The sterling rallied strongly as traders shrugged off soft housing data and a gloomy growth forecast from a UK business group, to pick up the currency at cheap levels following its recent slide. Many observers, however, feel the sterling's upside will be short-lived as the UK economy heads for a recession that is shaping up to be more severe than the downturns elsewhere in the industrialised world. Elsewhere, the dollar fell against most major currencies as data showed US manufacturing activity slumped and world leaders ended a weekend meeting with few concrete proposals for dealing with global recession. Meanwhile, the euro also struggled against the yen as fears about the world economy dulled investors' taste for risk.

Sterling (GBP)

The pound rose around two per cent against the dollar and euro, bouncing back from an all-time low against the single currency and a six-and-the-half-year trough versus the dollar struck last week. However, the pound is still on a downward trend and it gained little support from the Confederation of British Industry report.

US Dollar (USD)

The dollar dropped against the euro and the British pound as a contraction in New York state manufacturing added to evidence that the US economy has fallen into a recession.
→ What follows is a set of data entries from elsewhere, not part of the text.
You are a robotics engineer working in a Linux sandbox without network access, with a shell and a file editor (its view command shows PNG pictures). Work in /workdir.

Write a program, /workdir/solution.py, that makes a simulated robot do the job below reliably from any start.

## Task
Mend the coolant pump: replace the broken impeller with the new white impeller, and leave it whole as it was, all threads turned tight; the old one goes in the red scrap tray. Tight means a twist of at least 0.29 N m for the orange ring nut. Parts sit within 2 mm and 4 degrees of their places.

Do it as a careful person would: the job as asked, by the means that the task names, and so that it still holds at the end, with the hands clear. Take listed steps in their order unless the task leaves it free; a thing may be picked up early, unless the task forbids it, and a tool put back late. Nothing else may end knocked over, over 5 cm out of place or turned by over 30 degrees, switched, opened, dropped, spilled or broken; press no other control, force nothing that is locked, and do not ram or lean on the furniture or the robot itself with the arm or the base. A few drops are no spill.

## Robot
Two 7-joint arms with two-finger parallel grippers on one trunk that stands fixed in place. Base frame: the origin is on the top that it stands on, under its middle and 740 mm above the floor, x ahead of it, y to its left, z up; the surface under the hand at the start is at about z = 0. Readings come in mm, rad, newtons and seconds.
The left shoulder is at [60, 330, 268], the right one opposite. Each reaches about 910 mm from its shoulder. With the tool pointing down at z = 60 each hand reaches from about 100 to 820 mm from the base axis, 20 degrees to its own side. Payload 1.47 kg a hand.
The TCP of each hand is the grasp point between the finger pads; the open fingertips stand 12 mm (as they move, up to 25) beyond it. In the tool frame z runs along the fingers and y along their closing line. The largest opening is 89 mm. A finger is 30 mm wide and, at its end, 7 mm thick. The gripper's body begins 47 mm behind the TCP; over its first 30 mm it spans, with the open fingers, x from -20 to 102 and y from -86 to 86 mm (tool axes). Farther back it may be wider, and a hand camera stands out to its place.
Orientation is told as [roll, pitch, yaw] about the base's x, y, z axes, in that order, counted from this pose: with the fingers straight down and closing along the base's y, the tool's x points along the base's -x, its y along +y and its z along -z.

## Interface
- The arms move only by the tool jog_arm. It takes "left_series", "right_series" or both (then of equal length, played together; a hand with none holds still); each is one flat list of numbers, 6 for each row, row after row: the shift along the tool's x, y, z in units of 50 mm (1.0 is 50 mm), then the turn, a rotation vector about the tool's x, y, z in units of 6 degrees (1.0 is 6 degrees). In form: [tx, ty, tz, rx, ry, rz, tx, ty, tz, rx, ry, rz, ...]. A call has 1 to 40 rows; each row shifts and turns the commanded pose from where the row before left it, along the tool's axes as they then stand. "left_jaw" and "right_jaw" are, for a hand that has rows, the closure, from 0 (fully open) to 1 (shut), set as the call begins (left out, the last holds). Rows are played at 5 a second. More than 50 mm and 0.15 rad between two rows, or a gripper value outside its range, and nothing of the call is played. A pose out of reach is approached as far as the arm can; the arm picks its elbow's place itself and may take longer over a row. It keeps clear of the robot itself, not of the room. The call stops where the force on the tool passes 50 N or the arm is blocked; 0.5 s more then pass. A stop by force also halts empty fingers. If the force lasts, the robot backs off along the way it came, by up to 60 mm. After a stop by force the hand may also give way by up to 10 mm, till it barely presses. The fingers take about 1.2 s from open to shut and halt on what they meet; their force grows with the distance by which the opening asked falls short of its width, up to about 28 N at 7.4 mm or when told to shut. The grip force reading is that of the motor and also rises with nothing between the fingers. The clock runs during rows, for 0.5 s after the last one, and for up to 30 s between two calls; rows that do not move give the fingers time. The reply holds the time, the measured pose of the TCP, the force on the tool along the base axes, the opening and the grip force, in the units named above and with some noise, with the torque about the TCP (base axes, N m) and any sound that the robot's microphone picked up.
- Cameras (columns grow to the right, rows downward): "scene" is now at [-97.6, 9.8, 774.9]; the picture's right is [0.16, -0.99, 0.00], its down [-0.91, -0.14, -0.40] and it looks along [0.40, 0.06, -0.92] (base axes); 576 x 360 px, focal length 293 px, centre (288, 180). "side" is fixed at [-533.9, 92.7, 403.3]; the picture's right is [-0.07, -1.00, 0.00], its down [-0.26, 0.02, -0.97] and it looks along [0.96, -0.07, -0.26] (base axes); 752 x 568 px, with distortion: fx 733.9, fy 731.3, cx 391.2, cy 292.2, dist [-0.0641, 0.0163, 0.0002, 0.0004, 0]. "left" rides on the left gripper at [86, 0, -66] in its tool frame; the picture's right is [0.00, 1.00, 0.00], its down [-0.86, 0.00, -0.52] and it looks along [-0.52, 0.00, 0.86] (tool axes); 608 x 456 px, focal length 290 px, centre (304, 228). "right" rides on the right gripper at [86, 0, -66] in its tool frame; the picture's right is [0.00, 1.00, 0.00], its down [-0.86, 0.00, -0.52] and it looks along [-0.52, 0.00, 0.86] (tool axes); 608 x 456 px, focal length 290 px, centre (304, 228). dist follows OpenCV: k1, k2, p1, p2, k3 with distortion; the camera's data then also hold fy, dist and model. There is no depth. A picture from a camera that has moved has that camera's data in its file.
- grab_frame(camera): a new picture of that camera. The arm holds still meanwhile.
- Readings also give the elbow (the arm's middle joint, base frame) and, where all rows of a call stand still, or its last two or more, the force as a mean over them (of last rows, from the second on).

The US economy will contract 0.2 per cent in next year after growing 1.4 per cent this year, according to the median estimate in a poll of business economists taken by the National Association for Business Economics.

Euro (EUR)

The euro dropped against the sterling and the yen as figures were released showing Europe's trade gap remained close to a record in September as the impact of the global financial crisis weakened orders for goods from the region's biggest trading partners.

Japanese Yen (JPY)

The yen nudged lower against the dollar but was underpinned by risk aversion as Tokyo shares fell following a drop in US stocks on deepening concerns about a global recession.